A hood has several of the following properties:
- it is economically depressed
- it has seen a huge population loss
- there is a lack of investment and development
- there is blight, boarded up homes, commercial buildings, or factories, with empty lots in between
- the homes and buildings still standing are in a state of disrepair and suffer from neglect
- the streets and infrastructure are poorly developed/maintained, the grass is not cut
- abandoned homes and buildings will get stripped
- there is litter and furniture in the streets that nobody cares about
- the overall atmosphere is depressing
- there are people hanging out in the streets 24/7
- crimes rates, and especially violent crime rates, are very high
Cairo meets several of the above criteria but has much less violent crime than other cities like East St. Louis. Both have their place in a topic like this but have different properties that makes them bad places so it is hard to compare them directly.
I found Cairo to be more run down on streetview but East.
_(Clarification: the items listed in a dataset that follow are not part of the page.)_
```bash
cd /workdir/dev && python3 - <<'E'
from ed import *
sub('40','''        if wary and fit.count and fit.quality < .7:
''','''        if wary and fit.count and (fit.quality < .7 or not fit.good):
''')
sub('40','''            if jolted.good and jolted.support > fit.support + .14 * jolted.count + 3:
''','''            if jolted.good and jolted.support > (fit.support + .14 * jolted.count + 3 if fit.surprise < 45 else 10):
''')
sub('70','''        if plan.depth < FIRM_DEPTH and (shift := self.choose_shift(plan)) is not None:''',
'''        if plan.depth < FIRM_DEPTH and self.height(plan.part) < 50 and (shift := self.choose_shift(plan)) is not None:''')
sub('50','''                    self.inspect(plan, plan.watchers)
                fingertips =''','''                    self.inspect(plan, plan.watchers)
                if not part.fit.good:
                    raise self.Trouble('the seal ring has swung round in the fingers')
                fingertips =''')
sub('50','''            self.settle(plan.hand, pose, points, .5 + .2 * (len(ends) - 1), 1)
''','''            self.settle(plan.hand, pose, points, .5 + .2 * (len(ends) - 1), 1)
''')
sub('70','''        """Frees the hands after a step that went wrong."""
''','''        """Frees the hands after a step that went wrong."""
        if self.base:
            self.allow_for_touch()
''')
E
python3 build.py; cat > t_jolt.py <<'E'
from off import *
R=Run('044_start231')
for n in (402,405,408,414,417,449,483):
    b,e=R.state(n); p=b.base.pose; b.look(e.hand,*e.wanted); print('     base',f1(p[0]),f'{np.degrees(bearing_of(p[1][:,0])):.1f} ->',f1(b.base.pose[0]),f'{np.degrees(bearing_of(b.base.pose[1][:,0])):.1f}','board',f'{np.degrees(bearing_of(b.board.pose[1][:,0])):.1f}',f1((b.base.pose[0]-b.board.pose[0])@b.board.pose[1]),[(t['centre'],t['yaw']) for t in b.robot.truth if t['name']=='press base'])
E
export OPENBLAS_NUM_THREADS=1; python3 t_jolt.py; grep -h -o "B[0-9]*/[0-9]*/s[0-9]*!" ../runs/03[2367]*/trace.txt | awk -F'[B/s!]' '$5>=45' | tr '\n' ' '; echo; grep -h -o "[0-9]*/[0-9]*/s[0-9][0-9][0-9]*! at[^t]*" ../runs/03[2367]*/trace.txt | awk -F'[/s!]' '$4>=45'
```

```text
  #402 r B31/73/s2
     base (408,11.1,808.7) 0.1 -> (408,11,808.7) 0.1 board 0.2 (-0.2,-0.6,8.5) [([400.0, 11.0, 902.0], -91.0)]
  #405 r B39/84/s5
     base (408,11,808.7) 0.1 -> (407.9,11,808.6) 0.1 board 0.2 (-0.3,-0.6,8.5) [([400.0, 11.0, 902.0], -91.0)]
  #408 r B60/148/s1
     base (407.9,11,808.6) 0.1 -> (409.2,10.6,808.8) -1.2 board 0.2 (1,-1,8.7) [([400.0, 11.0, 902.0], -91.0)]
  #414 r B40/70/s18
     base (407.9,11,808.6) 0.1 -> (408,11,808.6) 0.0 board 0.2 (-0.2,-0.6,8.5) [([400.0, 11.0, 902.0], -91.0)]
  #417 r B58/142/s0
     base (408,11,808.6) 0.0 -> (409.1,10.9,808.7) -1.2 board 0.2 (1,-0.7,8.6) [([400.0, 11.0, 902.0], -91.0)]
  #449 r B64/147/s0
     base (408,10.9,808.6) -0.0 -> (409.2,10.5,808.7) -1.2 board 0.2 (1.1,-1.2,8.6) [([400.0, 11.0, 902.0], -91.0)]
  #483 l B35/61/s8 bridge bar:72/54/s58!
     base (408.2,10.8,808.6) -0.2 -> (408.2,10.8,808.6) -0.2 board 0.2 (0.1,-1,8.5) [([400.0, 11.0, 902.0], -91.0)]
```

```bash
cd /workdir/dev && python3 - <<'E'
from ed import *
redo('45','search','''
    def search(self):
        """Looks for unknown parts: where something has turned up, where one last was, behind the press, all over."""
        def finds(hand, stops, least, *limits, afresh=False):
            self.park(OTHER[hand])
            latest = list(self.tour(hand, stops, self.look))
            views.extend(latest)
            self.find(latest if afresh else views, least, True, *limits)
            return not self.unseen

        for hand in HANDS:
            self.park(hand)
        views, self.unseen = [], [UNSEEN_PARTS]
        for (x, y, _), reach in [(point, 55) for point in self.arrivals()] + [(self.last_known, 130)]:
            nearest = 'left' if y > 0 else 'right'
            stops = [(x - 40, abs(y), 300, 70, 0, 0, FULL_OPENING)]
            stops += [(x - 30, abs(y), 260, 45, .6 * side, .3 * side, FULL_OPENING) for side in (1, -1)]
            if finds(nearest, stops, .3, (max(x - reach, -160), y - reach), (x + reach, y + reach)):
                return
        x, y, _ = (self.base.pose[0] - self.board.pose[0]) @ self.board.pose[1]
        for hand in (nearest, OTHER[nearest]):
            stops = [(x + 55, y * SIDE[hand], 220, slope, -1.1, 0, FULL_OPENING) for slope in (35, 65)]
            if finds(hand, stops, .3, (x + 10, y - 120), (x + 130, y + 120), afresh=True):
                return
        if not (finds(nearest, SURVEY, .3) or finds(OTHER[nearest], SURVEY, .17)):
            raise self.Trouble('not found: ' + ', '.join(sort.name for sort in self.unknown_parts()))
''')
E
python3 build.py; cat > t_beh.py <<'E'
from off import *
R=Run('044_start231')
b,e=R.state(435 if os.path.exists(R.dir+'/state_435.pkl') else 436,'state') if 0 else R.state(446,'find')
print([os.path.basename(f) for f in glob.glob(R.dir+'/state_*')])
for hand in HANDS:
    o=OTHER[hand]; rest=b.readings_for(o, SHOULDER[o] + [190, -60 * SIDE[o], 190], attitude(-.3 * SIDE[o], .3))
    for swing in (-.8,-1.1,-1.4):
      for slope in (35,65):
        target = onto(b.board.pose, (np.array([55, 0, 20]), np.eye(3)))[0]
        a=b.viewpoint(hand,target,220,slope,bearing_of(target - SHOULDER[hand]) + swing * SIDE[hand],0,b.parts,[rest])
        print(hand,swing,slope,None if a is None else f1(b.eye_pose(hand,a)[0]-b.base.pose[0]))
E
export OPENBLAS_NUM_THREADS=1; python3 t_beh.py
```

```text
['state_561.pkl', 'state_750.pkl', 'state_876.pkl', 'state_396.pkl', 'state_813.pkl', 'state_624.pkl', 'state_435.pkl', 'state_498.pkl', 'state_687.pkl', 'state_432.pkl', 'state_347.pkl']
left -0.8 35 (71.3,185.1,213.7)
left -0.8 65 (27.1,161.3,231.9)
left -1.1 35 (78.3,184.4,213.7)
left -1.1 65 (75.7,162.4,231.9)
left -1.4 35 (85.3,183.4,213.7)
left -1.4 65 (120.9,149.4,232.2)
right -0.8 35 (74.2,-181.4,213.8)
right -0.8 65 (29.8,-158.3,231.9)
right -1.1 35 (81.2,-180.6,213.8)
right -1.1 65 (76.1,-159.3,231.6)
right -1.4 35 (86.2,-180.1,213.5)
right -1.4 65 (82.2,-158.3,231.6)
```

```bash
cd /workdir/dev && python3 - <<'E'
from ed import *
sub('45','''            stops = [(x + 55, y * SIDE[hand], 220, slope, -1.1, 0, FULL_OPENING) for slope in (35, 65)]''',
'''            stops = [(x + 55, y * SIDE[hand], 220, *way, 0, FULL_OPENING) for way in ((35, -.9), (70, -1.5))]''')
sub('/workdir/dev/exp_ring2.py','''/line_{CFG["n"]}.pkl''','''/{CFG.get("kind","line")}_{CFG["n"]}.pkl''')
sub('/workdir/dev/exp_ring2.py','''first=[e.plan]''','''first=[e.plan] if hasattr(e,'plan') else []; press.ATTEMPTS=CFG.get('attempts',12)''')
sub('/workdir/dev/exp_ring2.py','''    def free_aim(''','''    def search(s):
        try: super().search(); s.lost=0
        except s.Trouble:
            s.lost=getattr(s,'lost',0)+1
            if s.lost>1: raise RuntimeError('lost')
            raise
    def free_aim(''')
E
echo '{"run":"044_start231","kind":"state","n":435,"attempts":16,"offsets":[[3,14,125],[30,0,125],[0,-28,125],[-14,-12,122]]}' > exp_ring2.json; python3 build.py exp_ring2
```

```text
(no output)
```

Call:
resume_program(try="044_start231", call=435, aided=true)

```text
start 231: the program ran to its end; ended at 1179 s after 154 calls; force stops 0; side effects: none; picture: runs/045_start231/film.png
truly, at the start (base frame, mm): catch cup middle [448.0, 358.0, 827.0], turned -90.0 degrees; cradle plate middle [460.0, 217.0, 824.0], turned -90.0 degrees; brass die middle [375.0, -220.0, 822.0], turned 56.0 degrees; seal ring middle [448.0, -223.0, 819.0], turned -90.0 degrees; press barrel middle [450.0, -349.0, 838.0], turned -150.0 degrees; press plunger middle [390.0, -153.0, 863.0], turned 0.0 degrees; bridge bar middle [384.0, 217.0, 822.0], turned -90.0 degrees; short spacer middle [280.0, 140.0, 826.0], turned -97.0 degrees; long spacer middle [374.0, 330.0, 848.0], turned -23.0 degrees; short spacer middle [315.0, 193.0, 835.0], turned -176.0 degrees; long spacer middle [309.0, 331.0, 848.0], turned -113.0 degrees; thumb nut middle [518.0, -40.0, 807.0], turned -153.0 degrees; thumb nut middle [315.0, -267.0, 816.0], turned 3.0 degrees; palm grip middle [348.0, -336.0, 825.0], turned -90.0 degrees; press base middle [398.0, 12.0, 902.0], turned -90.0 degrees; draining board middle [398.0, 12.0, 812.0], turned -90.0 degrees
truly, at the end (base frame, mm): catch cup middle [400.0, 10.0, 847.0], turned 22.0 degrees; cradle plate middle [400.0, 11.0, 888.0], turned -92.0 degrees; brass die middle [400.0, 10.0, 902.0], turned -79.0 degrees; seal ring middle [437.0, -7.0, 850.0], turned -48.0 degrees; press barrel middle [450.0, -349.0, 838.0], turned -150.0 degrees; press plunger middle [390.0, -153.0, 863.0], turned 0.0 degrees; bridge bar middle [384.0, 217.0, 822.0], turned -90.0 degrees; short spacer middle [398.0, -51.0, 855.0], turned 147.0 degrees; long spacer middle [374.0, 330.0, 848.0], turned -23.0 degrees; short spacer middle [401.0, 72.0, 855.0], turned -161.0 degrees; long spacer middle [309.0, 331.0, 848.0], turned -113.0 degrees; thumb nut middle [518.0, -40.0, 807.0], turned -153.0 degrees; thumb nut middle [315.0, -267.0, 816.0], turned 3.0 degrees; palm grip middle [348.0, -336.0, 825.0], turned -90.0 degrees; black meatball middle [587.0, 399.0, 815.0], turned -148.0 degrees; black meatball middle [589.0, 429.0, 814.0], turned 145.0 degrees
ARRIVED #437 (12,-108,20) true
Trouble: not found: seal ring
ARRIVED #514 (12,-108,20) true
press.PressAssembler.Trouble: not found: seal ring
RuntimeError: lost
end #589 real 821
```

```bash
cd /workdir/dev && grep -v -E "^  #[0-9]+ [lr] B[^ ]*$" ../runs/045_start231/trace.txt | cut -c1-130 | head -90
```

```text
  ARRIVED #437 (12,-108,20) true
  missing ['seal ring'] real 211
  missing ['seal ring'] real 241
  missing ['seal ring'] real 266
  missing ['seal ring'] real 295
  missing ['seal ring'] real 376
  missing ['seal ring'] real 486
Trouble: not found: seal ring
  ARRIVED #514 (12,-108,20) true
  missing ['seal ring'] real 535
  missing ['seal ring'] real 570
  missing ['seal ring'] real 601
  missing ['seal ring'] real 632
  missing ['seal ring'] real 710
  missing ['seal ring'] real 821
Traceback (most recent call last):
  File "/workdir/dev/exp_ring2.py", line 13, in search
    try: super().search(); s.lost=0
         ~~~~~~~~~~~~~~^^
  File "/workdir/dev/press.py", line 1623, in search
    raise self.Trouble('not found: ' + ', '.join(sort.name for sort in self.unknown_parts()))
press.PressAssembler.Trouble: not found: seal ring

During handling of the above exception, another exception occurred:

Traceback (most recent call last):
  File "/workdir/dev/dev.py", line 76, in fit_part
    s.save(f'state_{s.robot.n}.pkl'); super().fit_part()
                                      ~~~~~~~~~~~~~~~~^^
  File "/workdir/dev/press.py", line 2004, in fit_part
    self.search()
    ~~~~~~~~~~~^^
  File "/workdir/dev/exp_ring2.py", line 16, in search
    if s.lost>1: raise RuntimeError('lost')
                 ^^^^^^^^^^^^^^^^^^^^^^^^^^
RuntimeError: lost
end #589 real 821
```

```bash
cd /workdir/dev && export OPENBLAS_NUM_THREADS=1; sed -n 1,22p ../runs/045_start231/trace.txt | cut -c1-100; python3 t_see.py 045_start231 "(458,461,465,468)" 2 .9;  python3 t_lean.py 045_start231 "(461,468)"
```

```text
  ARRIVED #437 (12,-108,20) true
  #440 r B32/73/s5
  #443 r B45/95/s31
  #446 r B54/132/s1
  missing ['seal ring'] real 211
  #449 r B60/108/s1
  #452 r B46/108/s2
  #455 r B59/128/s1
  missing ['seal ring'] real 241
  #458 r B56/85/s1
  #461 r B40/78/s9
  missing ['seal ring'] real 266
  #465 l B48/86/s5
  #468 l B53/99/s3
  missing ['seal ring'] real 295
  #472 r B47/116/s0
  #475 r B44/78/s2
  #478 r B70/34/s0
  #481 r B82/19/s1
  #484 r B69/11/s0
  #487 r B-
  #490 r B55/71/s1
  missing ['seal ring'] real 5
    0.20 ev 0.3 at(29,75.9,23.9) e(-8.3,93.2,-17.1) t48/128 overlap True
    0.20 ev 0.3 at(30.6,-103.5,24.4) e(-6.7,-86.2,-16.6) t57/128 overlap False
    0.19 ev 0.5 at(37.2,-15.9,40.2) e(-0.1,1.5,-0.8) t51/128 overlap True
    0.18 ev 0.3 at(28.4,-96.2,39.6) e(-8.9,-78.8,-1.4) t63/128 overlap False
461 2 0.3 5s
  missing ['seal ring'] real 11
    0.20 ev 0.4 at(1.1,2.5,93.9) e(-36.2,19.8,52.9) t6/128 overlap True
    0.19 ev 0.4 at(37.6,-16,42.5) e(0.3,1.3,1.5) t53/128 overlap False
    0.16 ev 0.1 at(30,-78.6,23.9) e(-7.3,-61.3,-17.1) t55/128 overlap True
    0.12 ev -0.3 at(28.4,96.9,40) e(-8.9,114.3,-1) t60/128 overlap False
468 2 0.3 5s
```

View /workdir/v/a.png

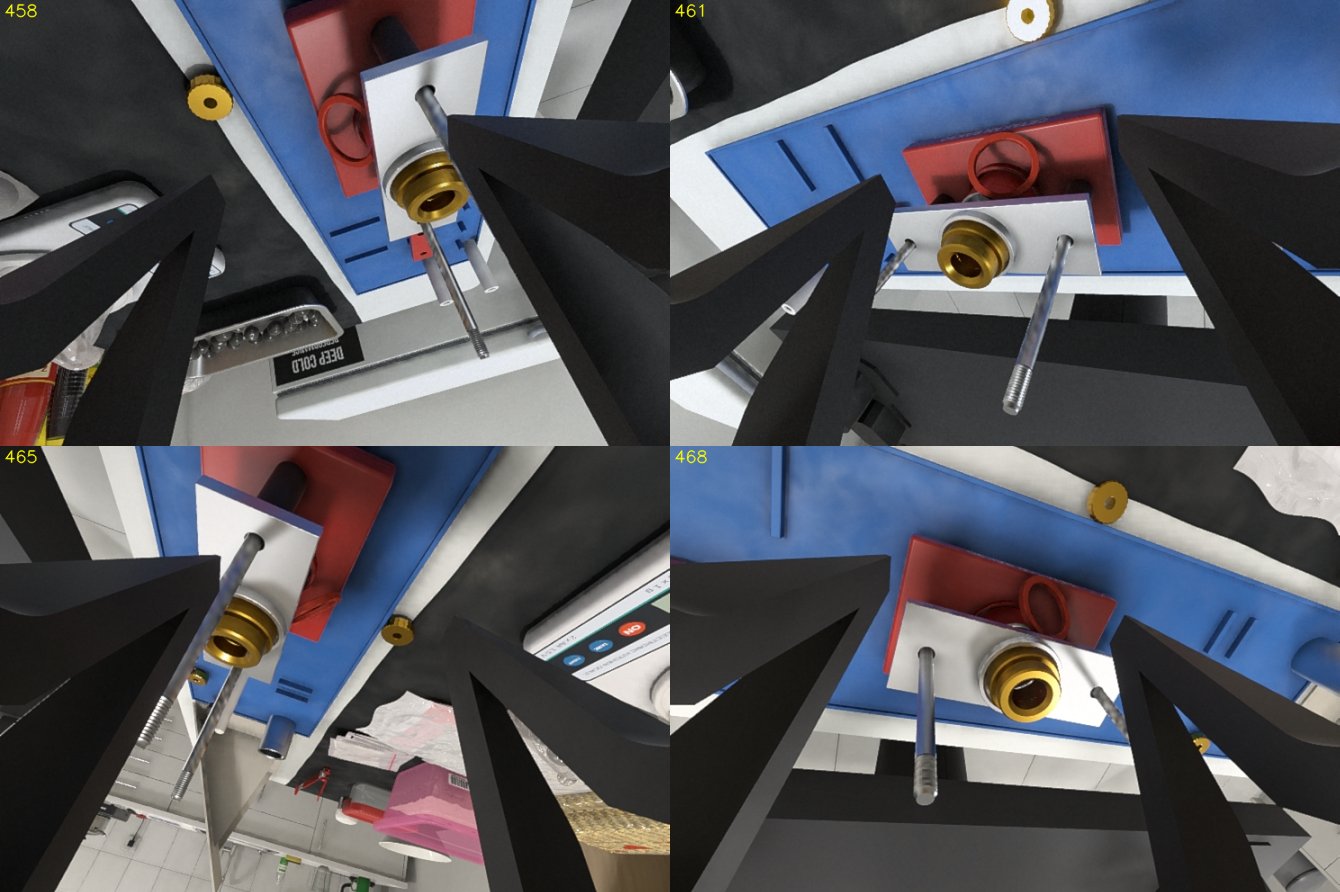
St. Louis is much more dangerous crime wise so I am not sure which one is worst. It would be East St. Louis probably because crime is worse than a few more boarded up homes and stores.
I live near Trenton, NJ and have passed through Baltimore and Gary, IN several times. Surprisingly, Trenton has some relatively nice areas such as its Polish and government areas. While Baltimore can be frightening, I think Gary is by far the worst. In Trenton and Baltimore, you're at least in cities where you have a chance to escape. Gary feels like an isolated trap. It also smells terrible.
Is there really no upward mobility possible for the hard working, ambitious residents of Gary, IN? Chicago is near and should provide opportunities. Just make sure you don't end up in the West or South side, that would be more like sideways mobility.
Michael Jackson originated from Gary and made it really big. A textbook example of the American Dream.
Is there really no upward mobility possible for the hard working, ambitious residents of Gary, IN? Chicago is near and should provide opportunities. Just make sure you don't end up in the West or South side, that would be more like sideways mobility.
Michael Jackson originated from Gary and made it really big. A textbook example of the American Dream.
Well I think thats the thing. A lot of people fro gary just end up in the South Side.